Aberdeen, 15 mars 1637
Respectable et bien-aimé frère en notre Seigneur, que la grâce et la miséricorde vous soient accordées. Je ne saurais mieux répondre à vos questions qu’en cherchant à faire de vous un docteur chrétien. Mais de plus savants que moi y ont travaillé déjà plus judicieusement que je ne suis capable de le faire. Je n’ajouterai que quelques mots à leurs instructions.
Je crois convenable de consacrer chaque jour quelques heures, et surtout celle de midi, à la lecture et à la prière. Au milieu des affaires temporelles, faites en sorte de penser au péché, au jugement, à la mort et à l’éternité, en élevant à Dieu votre cœur. Prenez garde aux distractions qui entraînent l’esprit loin de la prière. Un sentiment profond de notre propre souillure, de notre abaissement, nous vaut souvent plus que celui de la joie. Que le jour du Seigneur lui soit entièrement consacré, soit au culte public, soit au particulier. Prenez garde à vos pensées, surtout à celles de la colère et du désir de la vengeance : mettez-vous en garde contre tout désir secret de persécuter la vérité, car sans cesse nous prenons nos passions furibondes pour du zèle. Evitez de rechercher et de publier le péché d’autrui, surtout quand il s’attaque à la conscience. Vous endurciriez votre cœur, si vous lui permettiez ces dangereux exercices. Dans tous vos rapports avec les hommes, observez une scrupuleuse fidélité. Soyez sincère avec tous : déchargez votre conscience de toute parole trompeuse et oisive, en sorte que tout ce qui est en vous, le dehors et le dedans, soit réglé de telle sorte, que tous ceux qui vous verront parlent respectueusement du doux Maître que nous faisons profession d’honorer.
J’ai bien souffert pour n’avoir pas tout remis à mon Dieu, seule fin de toutes choses. Il faut lui tout abandonner et n’agir que pour Lui, que pour sa gloire, soit que vous mangiez, que vous buviez, que vous dormiez, que vous parliez. Que de fois j’ai laissé sortir de chez moi des personnes dont j’aurais pu tirer quelque parti, sans leur dire un mot de ma foi ou de la méchanceté naturelle de l’homme, ni leur faire un seul reproche de leurs jurements continuels, témoins muets de leur mauvaise conduite, et cela parce que je n’avais point toujours à cœur de faire du bien à tous ! Les calamités de l’Église ne m’ont point ému.

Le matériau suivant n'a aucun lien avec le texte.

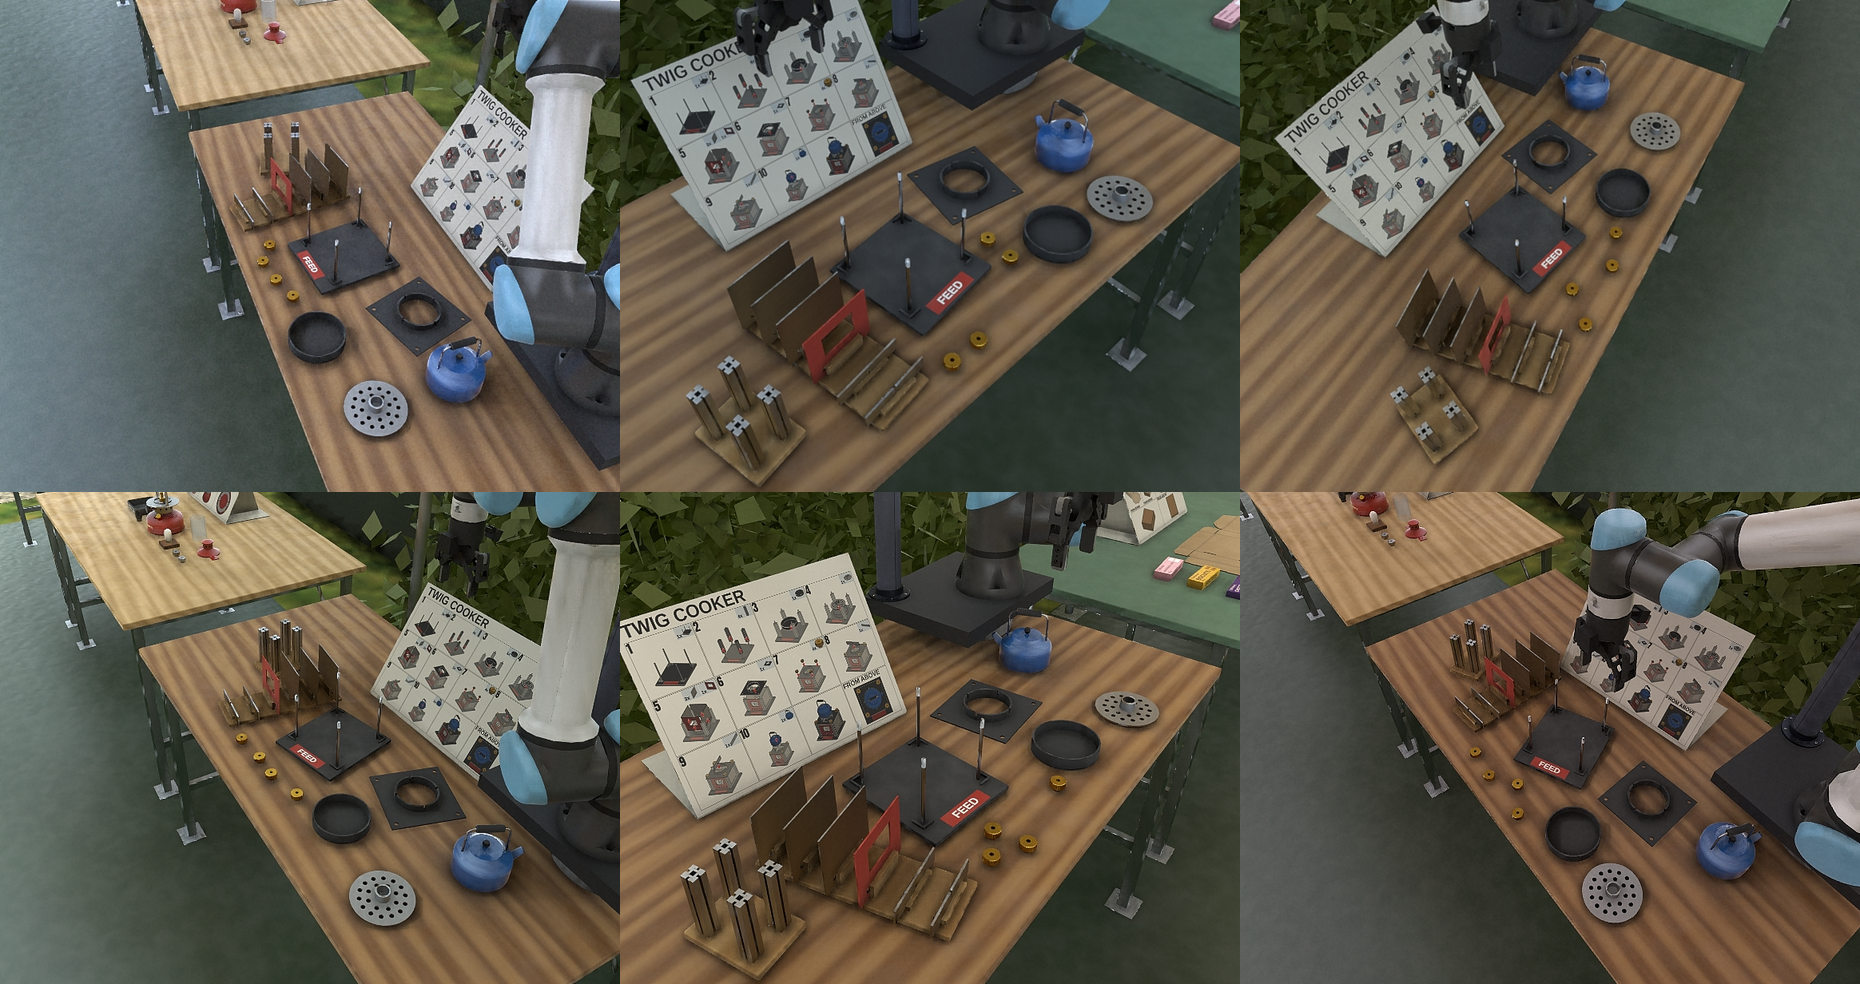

Quand je lisais la vie de David, ou de Paul ou de quelque autre, je me sentais humilié d’être à une si grande distance de ces saints sans que je cherchasse à les imiter. Je n’avais point de repentir des péchés de ma jeunesse, ni de ces mouvements impérieux que soulèvent au dedans de nous l’orgueil, la convoitise, la vengeance et l’amour des vanités humaines, ni même de ce que ma charité était si glacée. Je ne prenais aucun souci de n’avoir pas contredit les ennemis de la vérité, soit en public, soit à table, ou dans des entretiens particuliers. Dans des moments de trouble, on m’avait parlé faussement de Christ, et j’avais ajouté foi à ces paroles sans en éprouver aucune douleur.
Au jour de la prospérité, le péché, qui m’a coûté le plus de larmes, était ma lâcheté à prier, et ma disposition à m’occuper d’autre chose que de la seule nécessaire.
Dans beaucoup de circonstances, j’ai trouvé des secours inattendus. Par exemple, un jour où je voyageais seul à cheval, il me fut donné de pouvoir prier sans interruption. D’autres fois, je pouvais le faire pour mes frères ; en les arrosant, je l’étais aussi moi-même. J’ai souvent senti que Dieu entend nos prières, en sorte qu’en toutes circonstances je m’adressais à Lui. Le Seigneur m’enseignait à ne faire aucune question oiseuse, et ainsi ma route était rendue plus facile.
Ces choses et d’autres encore vous donneront une idée de ce que vous m’avez demandé, Monsieur. Prenez garde aux pensées d’athéisme ; il n’est aucun homme, si parfait qu’il soit, qui n’ait parfois été troublé à leur sujet. Avancer dans la grâce, est ce dont il faut s’occuper avec le plus de soin ; et perdre de sa première ardeur, ce qu’il faut le plus déplorer. Priez pour vos ennemis endormis dans leur aveuglement.
Je vous remercie de tous vos soins pour mon frère et pour moi, j’espère que Dieu vous le rendra dans le ciel. Je suis humilié de tout ce que Christ fait pour un pécheur tel que moi. Un trait de feu ronge mon cœur, de telle sorte que toutes les eaux de l’enfer ne parviendraient pas à l’éteindre. Aidez-moi à glorifier Dieu ; priez pour moi. Que la grâce soit avec vous.